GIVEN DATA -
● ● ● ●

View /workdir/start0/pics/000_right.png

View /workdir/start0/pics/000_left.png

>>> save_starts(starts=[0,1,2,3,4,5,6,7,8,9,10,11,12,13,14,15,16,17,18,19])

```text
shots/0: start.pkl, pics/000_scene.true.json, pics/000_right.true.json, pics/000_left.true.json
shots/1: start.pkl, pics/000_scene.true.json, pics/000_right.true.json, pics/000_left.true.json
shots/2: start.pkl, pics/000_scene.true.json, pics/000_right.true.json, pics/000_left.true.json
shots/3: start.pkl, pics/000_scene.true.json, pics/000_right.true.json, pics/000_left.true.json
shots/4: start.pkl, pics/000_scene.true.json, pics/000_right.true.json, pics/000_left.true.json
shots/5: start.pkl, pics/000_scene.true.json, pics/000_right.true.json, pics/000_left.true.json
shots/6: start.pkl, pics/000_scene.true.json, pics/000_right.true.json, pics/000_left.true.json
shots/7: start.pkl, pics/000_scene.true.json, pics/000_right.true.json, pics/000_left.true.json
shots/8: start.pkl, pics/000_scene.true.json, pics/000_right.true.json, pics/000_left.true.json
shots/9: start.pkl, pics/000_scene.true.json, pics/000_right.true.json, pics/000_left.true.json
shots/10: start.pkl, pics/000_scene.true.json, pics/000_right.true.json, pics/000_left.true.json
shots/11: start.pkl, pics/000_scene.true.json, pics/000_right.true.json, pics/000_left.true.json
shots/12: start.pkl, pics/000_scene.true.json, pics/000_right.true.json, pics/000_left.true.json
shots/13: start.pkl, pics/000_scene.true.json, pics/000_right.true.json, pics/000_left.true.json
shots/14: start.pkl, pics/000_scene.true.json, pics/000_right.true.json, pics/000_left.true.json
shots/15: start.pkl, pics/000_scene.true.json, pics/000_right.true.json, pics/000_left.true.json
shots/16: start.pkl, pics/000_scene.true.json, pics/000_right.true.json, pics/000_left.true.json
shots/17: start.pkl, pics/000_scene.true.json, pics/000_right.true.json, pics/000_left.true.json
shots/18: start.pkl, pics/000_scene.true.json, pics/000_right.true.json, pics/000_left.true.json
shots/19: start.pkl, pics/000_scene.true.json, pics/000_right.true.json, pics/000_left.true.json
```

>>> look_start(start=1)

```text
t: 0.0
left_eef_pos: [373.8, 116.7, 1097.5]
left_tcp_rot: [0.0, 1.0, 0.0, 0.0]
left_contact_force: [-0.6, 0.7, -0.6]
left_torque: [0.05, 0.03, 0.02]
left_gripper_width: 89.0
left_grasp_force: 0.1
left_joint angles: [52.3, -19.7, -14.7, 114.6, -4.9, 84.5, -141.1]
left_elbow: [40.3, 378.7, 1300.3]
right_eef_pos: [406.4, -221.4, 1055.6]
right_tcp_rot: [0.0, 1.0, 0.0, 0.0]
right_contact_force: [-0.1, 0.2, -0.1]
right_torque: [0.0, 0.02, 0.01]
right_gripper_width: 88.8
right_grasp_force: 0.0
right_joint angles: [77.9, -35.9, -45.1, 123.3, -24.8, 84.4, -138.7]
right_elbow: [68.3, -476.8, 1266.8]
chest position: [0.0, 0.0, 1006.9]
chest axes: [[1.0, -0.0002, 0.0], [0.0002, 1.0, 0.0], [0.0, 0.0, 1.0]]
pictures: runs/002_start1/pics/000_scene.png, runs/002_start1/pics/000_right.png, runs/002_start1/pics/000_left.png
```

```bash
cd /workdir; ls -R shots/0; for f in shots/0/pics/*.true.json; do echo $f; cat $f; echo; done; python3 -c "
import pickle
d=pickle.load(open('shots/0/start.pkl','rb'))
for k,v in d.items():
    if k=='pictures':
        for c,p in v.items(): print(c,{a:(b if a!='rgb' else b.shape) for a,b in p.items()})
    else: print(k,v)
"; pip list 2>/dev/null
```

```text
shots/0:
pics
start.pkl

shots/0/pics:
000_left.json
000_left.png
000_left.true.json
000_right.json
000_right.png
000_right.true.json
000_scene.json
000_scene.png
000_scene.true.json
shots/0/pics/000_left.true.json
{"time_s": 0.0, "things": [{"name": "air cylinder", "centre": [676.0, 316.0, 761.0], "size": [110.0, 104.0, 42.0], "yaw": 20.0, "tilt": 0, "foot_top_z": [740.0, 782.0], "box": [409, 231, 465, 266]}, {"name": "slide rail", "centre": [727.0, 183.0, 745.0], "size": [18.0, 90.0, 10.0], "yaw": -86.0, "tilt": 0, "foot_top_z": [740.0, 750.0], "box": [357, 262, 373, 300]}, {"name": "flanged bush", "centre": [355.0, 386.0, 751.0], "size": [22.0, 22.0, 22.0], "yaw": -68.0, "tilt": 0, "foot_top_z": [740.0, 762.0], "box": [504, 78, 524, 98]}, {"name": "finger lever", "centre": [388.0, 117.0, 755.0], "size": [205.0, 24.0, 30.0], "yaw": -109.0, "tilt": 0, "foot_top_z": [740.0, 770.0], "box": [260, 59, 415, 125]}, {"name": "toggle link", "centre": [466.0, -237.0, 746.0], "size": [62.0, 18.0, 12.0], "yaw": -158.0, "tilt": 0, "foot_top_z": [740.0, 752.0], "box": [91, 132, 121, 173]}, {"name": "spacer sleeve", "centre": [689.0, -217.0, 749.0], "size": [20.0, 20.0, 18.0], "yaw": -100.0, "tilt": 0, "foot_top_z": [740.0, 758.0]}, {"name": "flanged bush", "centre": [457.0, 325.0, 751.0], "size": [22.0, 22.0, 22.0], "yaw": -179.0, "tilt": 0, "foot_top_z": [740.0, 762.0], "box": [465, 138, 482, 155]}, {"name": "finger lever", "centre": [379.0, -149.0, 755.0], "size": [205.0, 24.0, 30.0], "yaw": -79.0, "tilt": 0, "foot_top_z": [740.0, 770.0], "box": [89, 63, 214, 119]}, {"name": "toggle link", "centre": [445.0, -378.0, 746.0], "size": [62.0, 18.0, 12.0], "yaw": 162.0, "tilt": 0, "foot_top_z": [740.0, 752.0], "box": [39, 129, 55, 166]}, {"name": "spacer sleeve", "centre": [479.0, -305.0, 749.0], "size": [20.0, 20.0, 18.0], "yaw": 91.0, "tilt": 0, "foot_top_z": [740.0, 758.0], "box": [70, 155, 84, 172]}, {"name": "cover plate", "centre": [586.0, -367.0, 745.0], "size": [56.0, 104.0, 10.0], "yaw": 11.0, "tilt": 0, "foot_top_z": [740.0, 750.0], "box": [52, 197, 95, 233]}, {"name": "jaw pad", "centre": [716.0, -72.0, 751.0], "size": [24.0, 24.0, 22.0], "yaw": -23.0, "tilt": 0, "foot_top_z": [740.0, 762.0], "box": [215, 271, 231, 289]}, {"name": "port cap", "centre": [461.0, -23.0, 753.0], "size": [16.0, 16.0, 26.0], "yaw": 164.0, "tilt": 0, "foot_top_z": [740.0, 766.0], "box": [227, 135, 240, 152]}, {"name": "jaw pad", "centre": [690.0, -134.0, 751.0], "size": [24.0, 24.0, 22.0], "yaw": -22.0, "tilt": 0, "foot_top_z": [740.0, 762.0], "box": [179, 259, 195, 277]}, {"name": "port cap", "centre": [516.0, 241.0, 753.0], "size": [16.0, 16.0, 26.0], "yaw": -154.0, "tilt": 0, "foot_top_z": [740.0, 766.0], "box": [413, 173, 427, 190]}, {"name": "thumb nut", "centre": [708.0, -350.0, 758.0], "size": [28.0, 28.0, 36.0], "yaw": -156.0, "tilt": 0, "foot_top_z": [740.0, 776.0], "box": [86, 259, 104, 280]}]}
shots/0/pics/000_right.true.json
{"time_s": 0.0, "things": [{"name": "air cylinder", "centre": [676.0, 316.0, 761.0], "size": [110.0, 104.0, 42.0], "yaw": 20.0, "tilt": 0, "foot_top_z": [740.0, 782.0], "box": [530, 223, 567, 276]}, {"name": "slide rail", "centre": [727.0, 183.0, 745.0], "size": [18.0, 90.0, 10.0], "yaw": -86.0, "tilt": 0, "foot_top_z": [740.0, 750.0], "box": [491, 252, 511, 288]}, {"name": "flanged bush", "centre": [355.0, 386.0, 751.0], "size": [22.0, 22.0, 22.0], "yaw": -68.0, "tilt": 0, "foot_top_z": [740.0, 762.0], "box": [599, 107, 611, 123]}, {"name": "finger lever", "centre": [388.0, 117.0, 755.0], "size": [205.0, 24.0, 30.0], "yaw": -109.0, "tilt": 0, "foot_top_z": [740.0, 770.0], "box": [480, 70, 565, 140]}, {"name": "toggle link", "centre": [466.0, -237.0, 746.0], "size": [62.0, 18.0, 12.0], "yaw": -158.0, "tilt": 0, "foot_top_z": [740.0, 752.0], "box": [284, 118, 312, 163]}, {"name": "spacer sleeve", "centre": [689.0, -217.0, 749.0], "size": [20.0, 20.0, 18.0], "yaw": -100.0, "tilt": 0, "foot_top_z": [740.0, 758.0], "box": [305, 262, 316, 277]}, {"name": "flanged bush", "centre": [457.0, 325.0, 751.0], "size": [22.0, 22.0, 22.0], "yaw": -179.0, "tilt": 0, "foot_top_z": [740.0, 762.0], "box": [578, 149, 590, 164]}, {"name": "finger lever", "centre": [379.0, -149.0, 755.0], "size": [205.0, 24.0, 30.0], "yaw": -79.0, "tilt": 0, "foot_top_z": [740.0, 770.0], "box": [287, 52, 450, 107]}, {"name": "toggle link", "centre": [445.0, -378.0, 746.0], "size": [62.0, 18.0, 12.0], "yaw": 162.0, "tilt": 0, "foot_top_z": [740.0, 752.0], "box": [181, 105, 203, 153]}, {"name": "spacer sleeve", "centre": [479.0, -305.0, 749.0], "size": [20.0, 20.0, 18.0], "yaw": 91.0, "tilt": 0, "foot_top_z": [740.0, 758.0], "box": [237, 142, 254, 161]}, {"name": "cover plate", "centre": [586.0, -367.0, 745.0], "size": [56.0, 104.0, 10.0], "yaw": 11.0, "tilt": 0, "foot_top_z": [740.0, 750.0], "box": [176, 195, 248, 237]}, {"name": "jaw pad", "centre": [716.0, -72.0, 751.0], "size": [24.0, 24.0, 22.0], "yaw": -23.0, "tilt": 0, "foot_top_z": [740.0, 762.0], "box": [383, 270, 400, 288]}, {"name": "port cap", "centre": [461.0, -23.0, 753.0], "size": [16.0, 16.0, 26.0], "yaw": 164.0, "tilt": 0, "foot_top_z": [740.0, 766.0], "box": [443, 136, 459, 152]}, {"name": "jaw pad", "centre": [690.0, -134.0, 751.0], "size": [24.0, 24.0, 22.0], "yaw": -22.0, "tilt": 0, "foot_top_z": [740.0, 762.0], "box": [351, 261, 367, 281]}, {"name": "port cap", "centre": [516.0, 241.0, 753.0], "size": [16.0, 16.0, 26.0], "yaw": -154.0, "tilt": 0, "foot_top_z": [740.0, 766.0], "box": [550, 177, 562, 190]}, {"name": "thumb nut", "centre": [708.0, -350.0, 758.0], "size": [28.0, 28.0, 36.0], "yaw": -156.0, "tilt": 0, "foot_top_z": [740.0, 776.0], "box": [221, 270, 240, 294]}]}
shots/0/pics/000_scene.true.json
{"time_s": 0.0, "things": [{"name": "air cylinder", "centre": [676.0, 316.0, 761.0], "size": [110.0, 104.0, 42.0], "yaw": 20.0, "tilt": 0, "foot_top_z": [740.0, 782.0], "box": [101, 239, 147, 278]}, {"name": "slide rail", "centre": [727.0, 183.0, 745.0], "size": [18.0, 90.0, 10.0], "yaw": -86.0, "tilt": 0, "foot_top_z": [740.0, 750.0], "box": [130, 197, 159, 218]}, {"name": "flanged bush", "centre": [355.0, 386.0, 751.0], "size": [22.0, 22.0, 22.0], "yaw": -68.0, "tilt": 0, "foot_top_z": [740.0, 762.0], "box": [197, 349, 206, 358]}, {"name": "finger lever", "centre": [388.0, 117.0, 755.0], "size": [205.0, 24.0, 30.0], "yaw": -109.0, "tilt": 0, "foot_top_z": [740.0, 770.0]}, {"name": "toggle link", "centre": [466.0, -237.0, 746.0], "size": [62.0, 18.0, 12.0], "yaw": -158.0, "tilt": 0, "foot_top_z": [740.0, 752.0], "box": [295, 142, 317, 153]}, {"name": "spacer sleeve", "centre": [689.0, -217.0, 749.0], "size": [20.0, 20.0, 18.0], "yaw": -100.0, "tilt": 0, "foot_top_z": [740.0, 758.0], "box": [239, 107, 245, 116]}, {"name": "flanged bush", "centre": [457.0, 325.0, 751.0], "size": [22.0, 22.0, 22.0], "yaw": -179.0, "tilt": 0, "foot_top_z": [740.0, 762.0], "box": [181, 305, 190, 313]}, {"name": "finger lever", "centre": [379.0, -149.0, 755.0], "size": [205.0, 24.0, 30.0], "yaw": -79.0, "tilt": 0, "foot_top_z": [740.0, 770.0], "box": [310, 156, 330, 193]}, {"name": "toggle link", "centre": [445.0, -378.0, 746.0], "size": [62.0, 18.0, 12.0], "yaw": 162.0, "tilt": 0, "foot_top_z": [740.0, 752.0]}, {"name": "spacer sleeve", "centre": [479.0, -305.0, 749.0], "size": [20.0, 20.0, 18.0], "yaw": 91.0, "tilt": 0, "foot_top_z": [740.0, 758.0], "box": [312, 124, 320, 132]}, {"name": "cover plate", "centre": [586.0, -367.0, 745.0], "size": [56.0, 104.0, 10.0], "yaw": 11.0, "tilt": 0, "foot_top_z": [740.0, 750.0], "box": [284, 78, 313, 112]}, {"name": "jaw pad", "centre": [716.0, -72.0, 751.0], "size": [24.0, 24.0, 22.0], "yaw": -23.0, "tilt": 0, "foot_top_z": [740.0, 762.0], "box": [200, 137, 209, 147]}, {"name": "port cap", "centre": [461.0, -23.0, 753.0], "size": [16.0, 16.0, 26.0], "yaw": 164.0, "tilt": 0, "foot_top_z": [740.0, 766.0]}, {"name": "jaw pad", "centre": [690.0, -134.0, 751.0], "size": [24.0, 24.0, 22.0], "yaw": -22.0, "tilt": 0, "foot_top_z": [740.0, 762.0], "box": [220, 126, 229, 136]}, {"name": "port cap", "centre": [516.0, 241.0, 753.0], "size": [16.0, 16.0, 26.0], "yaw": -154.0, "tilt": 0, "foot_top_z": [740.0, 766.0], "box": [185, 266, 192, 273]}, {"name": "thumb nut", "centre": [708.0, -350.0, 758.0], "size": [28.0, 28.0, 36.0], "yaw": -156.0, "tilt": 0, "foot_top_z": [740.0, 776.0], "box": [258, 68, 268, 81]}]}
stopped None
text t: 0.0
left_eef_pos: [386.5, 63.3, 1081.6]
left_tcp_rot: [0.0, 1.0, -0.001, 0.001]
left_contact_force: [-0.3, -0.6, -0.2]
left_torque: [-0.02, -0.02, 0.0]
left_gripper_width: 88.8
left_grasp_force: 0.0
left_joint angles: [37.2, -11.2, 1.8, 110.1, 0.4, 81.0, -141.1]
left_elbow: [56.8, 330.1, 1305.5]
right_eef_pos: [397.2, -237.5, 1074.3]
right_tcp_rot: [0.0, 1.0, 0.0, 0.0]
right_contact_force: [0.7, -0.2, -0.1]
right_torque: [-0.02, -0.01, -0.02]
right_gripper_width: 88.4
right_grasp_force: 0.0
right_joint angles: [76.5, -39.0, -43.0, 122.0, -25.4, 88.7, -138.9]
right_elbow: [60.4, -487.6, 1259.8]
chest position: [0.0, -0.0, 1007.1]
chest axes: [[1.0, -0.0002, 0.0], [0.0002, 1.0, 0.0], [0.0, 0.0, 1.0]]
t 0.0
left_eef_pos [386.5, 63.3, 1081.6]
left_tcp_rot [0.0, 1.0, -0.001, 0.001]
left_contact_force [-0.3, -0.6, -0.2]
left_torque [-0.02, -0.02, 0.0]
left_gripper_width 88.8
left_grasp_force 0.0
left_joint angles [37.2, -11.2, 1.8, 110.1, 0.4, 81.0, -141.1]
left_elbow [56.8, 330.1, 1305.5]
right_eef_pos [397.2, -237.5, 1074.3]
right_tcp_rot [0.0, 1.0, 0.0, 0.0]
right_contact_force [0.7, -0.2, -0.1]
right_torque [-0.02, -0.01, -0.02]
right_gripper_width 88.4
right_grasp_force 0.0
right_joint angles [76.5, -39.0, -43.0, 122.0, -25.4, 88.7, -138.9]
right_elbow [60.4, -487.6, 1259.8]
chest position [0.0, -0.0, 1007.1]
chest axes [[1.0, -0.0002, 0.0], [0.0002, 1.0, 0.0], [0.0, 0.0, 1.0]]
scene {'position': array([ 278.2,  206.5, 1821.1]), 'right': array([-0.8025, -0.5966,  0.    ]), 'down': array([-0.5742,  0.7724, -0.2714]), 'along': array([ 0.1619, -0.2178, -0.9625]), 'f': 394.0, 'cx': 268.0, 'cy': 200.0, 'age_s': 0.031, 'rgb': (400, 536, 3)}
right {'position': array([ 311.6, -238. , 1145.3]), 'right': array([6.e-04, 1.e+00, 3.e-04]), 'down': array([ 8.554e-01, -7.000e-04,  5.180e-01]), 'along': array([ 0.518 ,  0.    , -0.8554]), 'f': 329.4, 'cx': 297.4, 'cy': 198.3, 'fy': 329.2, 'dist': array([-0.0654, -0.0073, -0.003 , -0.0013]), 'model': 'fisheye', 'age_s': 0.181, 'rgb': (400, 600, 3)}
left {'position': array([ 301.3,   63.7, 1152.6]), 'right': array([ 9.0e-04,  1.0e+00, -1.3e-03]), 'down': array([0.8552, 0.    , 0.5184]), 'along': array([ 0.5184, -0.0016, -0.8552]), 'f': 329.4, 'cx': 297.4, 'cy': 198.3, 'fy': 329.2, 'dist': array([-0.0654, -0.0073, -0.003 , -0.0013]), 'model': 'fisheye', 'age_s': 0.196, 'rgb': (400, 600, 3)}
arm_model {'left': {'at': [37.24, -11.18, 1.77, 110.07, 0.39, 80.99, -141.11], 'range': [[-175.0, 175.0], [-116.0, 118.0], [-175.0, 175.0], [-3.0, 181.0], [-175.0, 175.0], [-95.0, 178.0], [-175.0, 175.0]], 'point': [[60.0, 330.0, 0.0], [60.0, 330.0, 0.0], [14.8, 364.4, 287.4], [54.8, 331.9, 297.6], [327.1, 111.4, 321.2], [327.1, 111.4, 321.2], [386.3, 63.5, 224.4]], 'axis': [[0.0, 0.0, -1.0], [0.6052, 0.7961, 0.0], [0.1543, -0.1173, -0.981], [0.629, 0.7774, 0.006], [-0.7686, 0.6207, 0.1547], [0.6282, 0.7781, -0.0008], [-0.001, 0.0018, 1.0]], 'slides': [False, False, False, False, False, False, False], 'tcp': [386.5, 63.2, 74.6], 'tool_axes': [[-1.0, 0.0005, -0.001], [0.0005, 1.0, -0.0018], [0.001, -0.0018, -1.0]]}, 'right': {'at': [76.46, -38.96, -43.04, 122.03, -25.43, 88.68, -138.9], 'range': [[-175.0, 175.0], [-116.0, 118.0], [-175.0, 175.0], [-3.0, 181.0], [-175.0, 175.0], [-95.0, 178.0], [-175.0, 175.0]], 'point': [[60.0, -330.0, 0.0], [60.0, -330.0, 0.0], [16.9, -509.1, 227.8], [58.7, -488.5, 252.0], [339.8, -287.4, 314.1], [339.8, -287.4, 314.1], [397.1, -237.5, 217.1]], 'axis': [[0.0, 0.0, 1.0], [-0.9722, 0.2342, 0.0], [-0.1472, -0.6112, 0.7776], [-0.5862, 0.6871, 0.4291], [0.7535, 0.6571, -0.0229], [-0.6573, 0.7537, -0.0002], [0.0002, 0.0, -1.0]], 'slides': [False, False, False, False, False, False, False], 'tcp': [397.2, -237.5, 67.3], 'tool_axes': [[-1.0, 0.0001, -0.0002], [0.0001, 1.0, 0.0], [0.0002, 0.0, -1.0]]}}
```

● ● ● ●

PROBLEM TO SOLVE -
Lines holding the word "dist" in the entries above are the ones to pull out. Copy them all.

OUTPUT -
right {'position': array([ 311.6, -238. , 1145.3]), 'right': array([6.e-04, 1.e+00, 3.e-04]), 'down': array([ 8.554e-01, -7.000e-04,  5.180e-01]), 'along': array([ 0.518 ,  0.    , -0.8554]), 'f': 329.4, 'cx': 297.4, 'cy': 198.3, 'fy': 329.2, 'dist': array([-0.0654, -0.0073, -0.003 , -0.0013]), 'model': 'fisheye', 'age_s': 0.181, 'rgb': (400, 600, 3)}
left {'position': array([ 301.3,   63.7, 1152.6]), 'right': array([ 9.0e-04,  1.0e+00, -1.3e-03]), 'down': array([0.8552, 0.    , 0.5184]), 'along': array([ 0.5184, -0.0016, -0.8552]), 'f': 329.4, 'cx': 297.4, 'cy': 198.3, 'fy': 329.2, 'dist': array([-0.0654, -0.0073, -0.003 , -0.0013]), 'model': 'fisheye', 'age_s': 0.196, 'rgb': (400, 600, 3)}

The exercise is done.